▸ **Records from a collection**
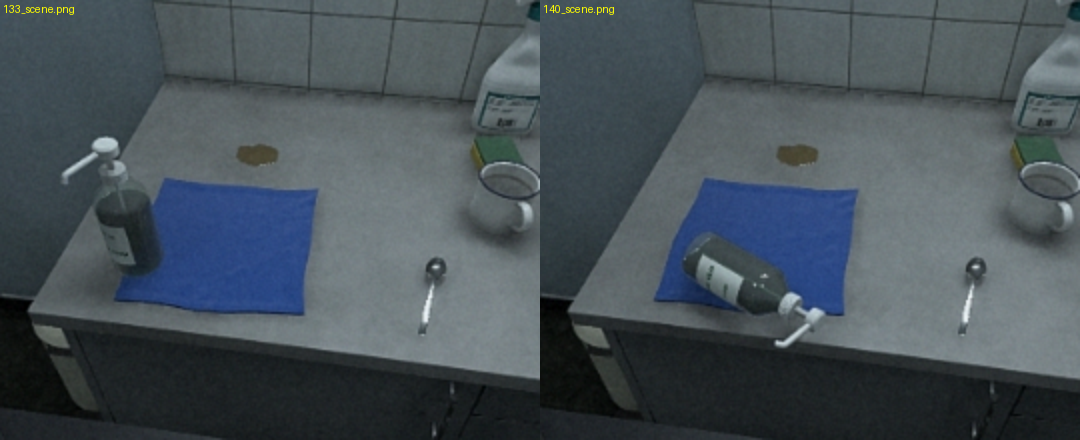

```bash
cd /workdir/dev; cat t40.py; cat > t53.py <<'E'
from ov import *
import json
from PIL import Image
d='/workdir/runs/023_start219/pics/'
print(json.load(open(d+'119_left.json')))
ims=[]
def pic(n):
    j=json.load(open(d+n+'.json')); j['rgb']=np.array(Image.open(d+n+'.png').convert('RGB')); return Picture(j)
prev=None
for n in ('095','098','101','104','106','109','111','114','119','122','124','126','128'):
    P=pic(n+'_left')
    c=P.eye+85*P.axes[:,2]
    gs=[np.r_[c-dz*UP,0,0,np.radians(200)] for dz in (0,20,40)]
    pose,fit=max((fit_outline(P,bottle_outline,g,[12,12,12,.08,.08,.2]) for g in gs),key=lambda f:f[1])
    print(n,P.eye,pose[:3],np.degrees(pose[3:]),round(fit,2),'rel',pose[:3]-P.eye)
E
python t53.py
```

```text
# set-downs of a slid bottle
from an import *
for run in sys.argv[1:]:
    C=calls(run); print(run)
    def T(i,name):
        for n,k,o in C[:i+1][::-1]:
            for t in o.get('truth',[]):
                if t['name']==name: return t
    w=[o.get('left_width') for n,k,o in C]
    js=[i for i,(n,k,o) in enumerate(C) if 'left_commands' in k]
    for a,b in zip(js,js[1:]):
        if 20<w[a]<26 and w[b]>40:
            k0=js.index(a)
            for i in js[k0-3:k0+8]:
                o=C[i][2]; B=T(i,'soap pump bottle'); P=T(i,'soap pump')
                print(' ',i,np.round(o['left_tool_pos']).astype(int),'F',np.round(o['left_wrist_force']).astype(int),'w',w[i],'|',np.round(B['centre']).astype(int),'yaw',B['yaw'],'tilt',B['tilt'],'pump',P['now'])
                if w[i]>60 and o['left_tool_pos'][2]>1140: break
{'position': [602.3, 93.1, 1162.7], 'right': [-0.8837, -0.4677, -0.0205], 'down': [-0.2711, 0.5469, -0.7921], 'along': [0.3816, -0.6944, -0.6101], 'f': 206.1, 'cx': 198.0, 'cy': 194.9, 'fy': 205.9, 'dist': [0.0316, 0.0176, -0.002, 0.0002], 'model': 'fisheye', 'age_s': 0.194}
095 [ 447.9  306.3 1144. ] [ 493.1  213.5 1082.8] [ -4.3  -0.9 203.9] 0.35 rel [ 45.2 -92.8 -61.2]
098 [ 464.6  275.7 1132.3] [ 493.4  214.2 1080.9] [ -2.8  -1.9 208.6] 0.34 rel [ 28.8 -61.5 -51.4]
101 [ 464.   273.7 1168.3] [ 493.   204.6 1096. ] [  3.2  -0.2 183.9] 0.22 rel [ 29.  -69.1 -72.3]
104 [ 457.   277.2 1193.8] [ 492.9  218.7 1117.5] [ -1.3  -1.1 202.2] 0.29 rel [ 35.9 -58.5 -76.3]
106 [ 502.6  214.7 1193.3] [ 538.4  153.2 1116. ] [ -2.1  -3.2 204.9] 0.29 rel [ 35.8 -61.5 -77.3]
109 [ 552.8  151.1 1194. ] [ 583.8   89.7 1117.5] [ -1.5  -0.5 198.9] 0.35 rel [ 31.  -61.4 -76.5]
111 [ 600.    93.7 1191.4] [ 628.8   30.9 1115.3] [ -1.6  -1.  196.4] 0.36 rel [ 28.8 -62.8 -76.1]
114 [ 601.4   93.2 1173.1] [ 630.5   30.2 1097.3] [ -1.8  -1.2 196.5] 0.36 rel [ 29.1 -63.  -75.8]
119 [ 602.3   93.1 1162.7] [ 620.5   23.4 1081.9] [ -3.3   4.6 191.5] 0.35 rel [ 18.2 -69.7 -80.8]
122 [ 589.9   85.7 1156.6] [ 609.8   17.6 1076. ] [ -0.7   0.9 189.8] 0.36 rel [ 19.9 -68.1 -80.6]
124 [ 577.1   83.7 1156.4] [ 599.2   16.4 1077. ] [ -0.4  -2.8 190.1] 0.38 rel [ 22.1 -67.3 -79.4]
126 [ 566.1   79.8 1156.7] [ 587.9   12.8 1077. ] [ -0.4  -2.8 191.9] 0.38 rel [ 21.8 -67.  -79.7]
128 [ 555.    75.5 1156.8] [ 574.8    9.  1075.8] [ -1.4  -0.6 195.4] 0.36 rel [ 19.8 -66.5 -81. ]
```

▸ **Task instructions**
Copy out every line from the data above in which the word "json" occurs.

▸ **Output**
import json
print(json.load(open(d+'119_left.json')))
    j=json.load(open(d+n+'.json')); j['rgb']=np.array(Image.open(d+n+'.png').convert('RGB')); return Picture(j)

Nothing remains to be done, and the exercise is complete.